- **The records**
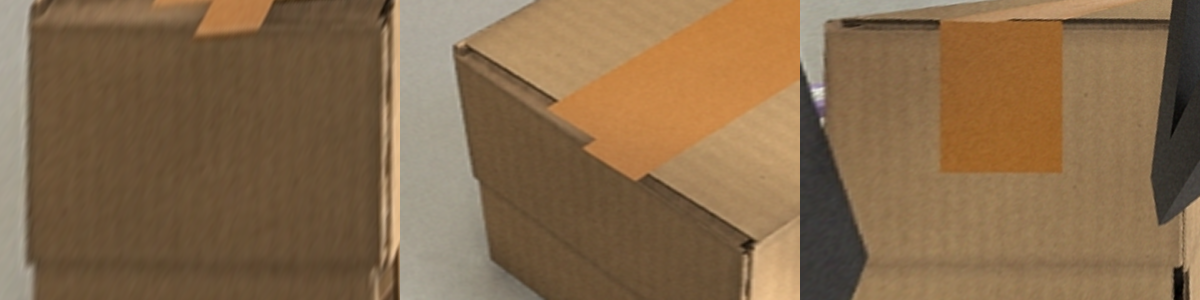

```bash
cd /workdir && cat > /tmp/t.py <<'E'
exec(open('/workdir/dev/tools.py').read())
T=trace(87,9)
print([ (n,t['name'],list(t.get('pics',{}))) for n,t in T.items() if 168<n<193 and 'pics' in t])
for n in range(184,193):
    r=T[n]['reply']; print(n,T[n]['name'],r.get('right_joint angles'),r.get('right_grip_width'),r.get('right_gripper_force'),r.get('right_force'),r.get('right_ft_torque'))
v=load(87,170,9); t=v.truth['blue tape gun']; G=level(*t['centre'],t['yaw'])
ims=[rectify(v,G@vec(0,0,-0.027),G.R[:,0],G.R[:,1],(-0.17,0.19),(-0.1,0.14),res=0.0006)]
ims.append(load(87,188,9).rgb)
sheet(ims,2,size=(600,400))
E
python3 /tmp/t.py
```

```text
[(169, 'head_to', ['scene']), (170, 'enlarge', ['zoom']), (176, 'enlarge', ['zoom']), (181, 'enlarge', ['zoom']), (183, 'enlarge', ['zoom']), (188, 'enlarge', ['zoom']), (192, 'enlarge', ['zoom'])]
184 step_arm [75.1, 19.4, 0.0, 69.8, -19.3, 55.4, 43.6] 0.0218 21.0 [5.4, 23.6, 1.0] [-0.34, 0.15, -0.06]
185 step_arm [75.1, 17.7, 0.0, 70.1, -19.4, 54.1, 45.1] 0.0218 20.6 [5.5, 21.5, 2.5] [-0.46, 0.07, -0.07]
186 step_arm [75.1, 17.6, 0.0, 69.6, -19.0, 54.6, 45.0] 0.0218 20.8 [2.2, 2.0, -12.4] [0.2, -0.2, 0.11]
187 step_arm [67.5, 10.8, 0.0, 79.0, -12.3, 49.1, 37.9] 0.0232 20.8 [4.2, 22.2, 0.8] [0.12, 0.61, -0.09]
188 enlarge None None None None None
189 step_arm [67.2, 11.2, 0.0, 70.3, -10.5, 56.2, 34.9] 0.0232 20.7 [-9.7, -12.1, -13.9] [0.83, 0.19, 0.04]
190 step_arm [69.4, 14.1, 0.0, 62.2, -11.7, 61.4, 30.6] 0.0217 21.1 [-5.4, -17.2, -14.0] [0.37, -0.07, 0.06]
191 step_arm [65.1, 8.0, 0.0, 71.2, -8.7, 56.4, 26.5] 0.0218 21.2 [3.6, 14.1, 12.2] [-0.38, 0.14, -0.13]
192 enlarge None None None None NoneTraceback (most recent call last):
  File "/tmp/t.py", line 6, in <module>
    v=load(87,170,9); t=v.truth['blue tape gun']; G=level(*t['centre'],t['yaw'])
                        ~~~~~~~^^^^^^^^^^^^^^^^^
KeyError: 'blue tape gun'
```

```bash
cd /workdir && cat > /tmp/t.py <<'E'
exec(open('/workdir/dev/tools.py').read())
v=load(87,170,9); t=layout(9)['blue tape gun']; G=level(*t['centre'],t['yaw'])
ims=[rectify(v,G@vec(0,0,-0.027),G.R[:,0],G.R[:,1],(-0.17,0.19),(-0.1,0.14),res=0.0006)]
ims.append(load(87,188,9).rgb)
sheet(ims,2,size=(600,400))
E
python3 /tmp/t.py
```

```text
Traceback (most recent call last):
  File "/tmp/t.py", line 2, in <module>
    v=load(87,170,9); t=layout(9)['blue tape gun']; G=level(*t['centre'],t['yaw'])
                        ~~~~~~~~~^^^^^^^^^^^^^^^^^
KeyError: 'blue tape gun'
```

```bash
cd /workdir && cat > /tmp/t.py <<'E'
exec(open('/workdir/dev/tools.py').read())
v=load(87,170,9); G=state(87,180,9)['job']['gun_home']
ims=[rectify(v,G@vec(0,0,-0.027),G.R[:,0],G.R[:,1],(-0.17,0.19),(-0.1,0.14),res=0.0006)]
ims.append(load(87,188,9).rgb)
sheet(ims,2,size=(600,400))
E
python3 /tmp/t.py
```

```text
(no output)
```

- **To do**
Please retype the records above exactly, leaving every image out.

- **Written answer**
```bash
cd /workdir && cat > /tmp/t.py <<'E'
exec(open('/workdir/dev/tools.py').read())
T=trace(87,9)
print([ (n,t['name'],list(t.get('pics',{}))) for n,t in T.items() if 168<n<193 and 'pics' in t])
for n in range(184,193):
    r=T[n]['reply']; print(n,T[n]['name'],r.get('right_joint angles'),r.get('right_grip_width'),r.get('right_gripper_force'),r.get('right_force'),r.get('right_ft_torque'))
v=load(87,170,9); t=v.truth['blue tape gun']; G=level(*t['centre'],t['yaw'])
ims=[rectify(v,G@vec(0,0,-0.027),G.R[:,0],G.R[:,1],(-0.17,0.19),(-0.1,0.14),res=0.0006)]
ims.append(load(87,188,9).rgb)
sheet(ims,2,size=(600,400))
E
python3 /tmp/t.py
```

```text
[(169, 'head_to', ['scene']), (170, 'enlarge', ['zoom']), (176, 'enlarge', ['zoom']), (181, 'enlarge', ['zoom']), (183, 'enlarge', ['zoom']), (188, 'enlarge', ['zoom']), (192, 'enlarge', ['zoom'])]
184 step_arm [75.1, 19.4, 0.0, 69.8, -19.3, 55.4, 43.6] 0.0218 21.0 [5.4, 23.6, 1.0] [-0.34, 0.15, -0.06]
185 step_arm [75.1, 17.7, 0.0, 70.1, -19.4, 54.1, 45.1] 0.0218 20.6 [5.5, 21.5, 2.5] [-0.46, 0.07, -0.07]
186 step_arm [75.1, 17.6, 0.0, 69.6, -19.0, 54.6, 45.0] 0.0218 20.8 [2.2, 2.0, -12.4] [0.2, -0.2, 0.11]
187 step_arm [67.5, 10.8, 0.0, 79.0, -12.3, 49.1, 37.9] 0.0232 20.8 [4.2, 22.2, 0.8] [0.12, 0.61, -0.09]
188 enlarge None None None None None
189 step_arm [67.2, 11.2, 0.0, 70.3, -10.5, 56.2, 34.9] 0.0232 20.7 [-9.7, -12.1, -13.9] [0.83, 0.19, 0.04]
190 step_arm [69.4, 14.1, 0.0, 62.2, -11.7, 61.4, 30.6] 0.0217 21.1 [-5.4, -17.2, -14.0] [0.37, -0.07, 0.06]
191 step_arm [65.1, 8.0, 0.0, 71.2, -8.7, 56.4, 26.5] 0.0218 21.2 [3.6, 14.1, 12.2] [-0.38, 0.14, -0.13]
192 enlarge None None None None NoneTraceback (most recent call last):
  File "/tmp/t.py", line 6, in <module>
    v=load(87,170,9); t=v.truth['blue tape gun']; G=level(*t['centre'],t['yaw'])
                        ~~~~~~~^^^^^^^^^^^^^^^^^
KeyError: 'blue tape gun'
```

```bash
cd /workdir && cat > /tmp/t.py <<'E'
exec(open('/workdir/dev/tools.py').read())
v=load(87,170,9); t=layout(9)['blue tape gun']; G=level(*t['centre'],t['yaw'])
ims=[rectify(v,G@vec(0,0,-0.027),G.R[:,0],G.R[:,1],(-0.17,0.19),(-0.1,0.14),res=0.0006)]
ims.append(load(87,188,9).rgb)
sheet(ims,2,size=(600,400))
E
python3 /tmp/t.py
```

```text
Traceback (most recent call last):
  File "/tmp/t.py", line 2, in <module>
    v=load(87,170,9); t=layout(9)['blue tape gun']; G=level(*t['centre'],t['yaw'])
                        ~~~~~~~~~^^^^^^^^^^^^^^^^^
KeyError: 'blue tape gun'
```

```bash
cd /workdir && cat > /tmp/t.py <<'E'
exec(open('/workdir/dev/tools.py').read())
v=load(87,170,9); G=state(87,180,9)['job']['gun_home']
ims=[rectify(v,G@vec(0,0,-0.027),G.R[:,0],G.R[:,1],(-0.17,0.19),(-0.1,0.14),res=0.0006)]
ims.append(load(87,188,9).rgb)
sheet(ims,2,size=(600,400))
E
python3 /tmp/t.py
```

```text
(no output)
```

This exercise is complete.